Pertimbangan pelaku pasar juga mengarah pada kepastian kebijakan yang akan muncul setelah menteri keuangan memulai peran barunya. Selama kepastian tersebut belum terlihat jelas, pergerakan pasar berpotensi tetap bergerak dengan ritme yang dipengaruhi ekspektasi dan penyesuaian posisi.

Secara keseluruhan, hari perdagangan pasca pengumuman reshuffle memperlihatkan bahwa penurunan IHSG bisa ditekan, tetapi tidak otomatis berarti optimisme pasar meningkat secara menyeluruh. Hingga ada kejelasan kebijakan dari menteri keuangan baru, pasar masih akan membentuk arah berdasarkan kombinasi arus domestik dan aktivitas investor asing.

Inti reaksi pasar

IHSG yang pada akhirnya hanya melemah tipis di level 6.534 menjadi cermin bahwa pelemahan tidak berlanjut sedalam yang sempat terjadi saat siang hari. Sementara itu, net sell investor asing sebesar Rp337,44 miliar tetap menjadi catatan penting dalam membaca komposisi tekanan di pasar.
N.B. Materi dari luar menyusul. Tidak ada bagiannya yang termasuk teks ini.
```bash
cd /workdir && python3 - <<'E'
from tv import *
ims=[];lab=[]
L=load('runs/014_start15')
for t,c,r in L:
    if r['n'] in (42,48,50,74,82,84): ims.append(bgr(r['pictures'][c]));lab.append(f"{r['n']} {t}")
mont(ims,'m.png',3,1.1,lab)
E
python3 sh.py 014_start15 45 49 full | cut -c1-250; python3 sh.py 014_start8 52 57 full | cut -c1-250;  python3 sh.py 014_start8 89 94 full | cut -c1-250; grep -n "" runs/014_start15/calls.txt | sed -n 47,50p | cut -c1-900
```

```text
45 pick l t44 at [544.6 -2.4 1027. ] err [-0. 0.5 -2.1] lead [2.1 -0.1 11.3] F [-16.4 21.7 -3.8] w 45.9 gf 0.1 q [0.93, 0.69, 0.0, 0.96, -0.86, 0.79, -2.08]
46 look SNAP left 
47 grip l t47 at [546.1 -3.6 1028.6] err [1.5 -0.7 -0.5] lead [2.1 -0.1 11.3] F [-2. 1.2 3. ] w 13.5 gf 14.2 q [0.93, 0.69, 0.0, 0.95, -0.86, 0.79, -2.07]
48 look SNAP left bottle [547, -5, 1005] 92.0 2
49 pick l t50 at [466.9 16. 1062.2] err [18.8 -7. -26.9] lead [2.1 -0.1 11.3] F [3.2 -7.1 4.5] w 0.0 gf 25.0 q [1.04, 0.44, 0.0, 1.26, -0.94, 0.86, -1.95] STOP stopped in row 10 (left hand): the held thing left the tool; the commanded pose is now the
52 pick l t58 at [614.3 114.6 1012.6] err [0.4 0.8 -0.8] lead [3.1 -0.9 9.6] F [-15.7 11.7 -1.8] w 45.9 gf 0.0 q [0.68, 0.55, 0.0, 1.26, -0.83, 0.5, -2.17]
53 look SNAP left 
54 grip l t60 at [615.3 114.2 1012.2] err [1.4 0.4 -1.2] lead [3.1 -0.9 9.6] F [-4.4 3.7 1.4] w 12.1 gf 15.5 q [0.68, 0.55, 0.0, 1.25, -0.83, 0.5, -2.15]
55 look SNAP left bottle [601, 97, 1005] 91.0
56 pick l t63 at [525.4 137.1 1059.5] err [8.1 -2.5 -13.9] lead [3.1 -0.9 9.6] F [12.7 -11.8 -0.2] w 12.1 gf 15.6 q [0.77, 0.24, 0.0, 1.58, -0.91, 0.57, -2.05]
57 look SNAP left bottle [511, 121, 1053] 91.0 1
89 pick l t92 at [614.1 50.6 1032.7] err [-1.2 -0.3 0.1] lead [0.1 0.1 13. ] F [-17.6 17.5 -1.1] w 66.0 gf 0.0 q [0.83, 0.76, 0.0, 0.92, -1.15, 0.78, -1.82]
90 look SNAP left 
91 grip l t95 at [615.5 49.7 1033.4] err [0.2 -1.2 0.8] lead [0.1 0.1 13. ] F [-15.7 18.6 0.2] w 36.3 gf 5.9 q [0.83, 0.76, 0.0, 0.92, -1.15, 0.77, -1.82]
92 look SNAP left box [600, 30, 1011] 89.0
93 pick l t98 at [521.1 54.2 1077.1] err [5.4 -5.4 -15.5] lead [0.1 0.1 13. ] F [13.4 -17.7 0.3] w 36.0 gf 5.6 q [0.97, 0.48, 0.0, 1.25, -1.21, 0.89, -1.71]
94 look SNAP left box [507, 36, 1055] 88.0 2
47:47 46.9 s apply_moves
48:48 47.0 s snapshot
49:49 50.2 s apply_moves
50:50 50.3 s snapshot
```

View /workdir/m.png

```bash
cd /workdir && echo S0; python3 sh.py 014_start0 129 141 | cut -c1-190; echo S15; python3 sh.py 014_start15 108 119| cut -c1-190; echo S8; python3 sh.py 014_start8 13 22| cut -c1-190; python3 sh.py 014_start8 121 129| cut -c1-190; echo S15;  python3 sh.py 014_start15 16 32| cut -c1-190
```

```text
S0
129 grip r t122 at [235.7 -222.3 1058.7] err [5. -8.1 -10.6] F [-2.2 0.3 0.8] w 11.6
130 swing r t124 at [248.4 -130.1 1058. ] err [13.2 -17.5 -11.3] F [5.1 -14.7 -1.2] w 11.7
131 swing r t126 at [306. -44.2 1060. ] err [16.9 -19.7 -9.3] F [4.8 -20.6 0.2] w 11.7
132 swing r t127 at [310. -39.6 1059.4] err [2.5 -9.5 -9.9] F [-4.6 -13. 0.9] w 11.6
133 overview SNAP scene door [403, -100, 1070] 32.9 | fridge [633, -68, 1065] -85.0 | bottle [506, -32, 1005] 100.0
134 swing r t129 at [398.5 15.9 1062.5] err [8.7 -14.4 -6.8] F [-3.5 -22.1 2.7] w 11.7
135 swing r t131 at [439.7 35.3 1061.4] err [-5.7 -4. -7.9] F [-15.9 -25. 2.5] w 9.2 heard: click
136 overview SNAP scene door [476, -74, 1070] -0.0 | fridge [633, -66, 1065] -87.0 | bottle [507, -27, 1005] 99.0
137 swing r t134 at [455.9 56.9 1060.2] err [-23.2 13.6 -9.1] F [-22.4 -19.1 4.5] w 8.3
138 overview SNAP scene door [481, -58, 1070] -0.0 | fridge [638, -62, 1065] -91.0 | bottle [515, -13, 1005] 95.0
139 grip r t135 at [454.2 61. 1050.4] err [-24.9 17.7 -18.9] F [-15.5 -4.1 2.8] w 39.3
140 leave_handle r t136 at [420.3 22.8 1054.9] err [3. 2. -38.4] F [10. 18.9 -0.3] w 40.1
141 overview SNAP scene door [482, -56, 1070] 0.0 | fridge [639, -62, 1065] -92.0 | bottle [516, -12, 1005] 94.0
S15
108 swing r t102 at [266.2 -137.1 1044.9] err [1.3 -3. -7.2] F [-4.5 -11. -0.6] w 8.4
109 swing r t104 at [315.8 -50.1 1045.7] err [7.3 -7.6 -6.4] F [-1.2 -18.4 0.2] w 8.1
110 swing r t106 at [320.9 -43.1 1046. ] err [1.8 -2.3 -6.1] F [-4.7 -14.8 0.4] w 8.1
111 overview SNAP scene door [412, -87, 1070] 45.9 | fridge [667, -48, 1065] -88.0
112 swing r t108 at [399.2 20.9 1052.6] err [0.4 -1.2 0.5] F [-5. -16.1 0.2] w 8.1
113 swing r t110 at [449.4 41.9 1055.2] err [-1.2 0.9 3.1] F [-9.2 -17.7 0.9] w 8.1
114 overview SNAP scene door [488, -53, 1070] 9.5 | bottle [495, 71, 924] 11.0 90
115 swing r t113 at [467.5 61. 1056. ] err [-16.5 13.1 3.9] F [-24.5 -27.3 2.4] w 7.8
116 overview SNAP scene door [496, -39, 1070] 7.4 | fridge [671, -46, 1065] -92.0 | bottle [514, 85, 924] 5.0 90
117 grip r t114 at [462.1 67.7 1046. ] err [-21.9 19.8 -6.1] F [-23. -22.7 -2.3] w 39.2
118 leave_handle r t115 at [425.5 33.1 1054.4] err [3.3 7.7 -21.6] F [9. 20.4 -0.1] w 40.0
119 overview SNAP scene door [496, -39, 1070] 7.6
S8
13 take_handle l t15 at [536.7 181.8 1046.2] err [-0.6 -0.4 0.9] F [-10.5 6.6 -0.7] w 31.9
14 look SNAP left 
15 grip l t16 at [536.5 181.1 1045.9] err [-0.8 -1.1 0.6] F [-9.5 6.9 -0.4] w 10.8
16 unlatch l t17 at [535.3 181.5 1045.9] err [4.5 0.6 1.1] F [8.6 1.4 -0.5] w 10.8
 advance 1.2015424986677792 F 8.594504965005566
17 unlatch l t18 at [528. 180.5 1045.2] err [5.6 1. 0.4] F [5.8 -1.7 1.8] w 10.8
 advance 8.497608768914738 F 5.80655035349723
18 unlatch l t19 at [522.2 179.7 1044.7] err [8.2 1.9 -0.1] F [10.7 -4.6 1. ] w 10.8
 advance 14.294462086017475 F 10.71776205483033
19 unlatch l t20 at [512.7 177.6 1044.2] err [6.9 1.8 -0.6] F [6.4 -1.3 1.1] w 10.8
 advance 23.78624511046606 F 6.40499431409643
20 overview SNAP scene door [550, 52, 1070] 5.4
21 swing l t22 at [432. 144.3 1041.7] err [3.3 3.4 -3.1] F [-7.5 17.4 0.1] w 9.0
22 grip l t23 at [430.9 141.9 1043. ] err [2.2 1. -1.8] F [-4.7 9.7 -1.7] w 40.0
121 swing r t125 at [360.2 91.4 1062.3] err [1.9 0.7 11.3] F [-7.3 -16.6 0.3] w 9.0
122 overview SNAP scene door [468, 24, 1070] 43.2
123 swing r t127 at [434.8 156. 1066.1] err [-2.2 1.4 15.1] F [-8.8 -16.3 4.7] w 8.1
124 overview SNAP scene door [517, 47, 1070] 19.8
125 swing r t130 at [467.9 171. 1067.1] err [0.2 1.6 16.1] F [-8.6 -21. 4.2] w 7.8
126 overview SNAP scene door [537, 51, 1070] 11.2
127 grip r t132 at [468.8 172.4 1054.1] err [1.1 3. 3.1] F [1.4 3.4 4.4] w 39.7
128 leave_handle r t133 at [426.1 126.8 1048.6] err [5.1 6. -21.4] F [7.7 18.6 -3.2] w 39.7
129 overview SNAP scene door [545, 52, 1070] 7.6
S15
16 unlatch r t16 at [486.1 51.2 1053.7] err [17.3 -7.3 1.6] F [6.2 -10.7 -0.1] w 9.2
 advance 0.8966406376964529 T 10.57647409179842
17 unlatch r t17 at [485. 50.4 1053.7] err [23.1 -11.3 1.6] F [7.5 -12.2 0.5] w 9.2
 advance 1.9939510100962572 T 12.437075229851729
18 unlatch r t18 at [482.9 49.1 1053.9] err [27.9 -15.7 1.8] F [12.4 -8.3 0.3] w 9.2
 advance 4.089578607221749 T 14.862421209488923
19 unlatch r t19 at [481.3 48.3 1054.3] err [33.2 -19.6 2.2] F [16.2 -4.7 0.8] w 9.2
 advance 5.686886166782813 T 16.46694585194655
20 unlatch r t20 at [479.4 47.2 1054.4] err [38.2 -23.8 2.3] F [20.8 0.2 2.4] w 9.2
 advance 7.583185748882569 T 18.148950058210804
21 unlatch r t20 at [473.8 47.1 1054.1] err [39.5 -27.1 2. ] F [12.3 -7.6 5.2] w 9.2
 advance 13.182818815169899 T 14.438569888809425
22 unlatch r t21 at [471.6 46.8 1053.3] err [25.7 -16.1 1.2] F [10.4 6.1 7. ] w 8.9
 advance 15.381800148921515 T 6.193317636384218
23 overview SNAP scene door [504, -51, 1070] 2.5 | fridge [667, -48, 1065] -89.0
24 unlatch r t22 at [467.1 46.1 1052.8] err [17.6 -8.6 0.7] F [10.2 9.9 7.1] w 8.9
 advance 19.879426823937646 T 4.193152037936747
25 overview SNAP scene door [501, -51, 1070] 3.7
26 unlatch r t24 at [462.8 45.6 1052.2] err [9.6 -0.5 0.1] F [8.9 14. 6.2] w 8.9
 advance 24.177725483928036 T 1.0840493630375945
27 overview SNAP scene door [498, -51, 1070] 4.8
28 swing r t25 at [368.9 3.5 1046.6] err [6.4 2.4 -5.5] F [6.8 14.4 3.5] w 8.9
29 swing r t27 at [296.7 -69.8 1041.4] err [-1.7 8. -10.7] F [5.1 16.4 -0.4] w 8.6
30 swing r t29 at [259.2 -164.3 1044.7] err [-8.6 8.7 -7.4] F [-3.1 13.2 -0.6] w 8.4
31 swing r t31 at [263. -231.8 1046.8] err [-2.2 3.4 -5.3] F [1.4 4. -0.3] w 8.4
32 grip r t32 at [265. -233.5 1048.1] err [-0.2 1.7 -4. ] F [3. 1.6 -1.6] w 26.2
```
Meski begitu, pelaku pasar memilih menahan kesimpulan cepat, karena kredibilitas dan kepastian kebijakan menteri keuangan yang baru masih menjadi variabel penentu berikutnya. Dengan demikian, respons pasar setelah reshuffle berlangsung terbelah: ada penahanan pelemahan, tetapi ekspektasi belum sepenuhnya berubah menjadi keyakinan.

Di sepanjang perdagangan, pelaku pasar tampak memproses informasi reshuffle secara bertahap. Tekanan jual yang muncul lebih awal kemudian mereda ketika pasar mulai menilai bahwa dampak langsung terhadap arah kebijakan belum sepenuhnya bisa dipastikan, sehingga pergerakan tidak terus memburuk sampai akhir sesi.

Perbedaan respons juga tampak dari komposisi arus dana. Saat investor asing masih melakukan penjualan bersih, kekuatan domestik justru berperan sebagai penahan, membuat indeks lebih sulit untuk kembali menembus level pelemahan terdalam yang sempat terjadi pada bagian awal perdagangan.

Dengan kondisi tersebut, fokus pelaku pasar bergeser pada kapan arahan dan kebijakan fiskal dari Menteri Keuangan yang baru akan terlihat. Selama gambaran implementasi belum jelas, pergerakan saham berpotensi tetap mengikuti perubahan ekspektasi, dan sentimen pasar bisa berganti dari kehati-hatian menjadi penahanan, bukan langsung berujung pada dorongan optimistis.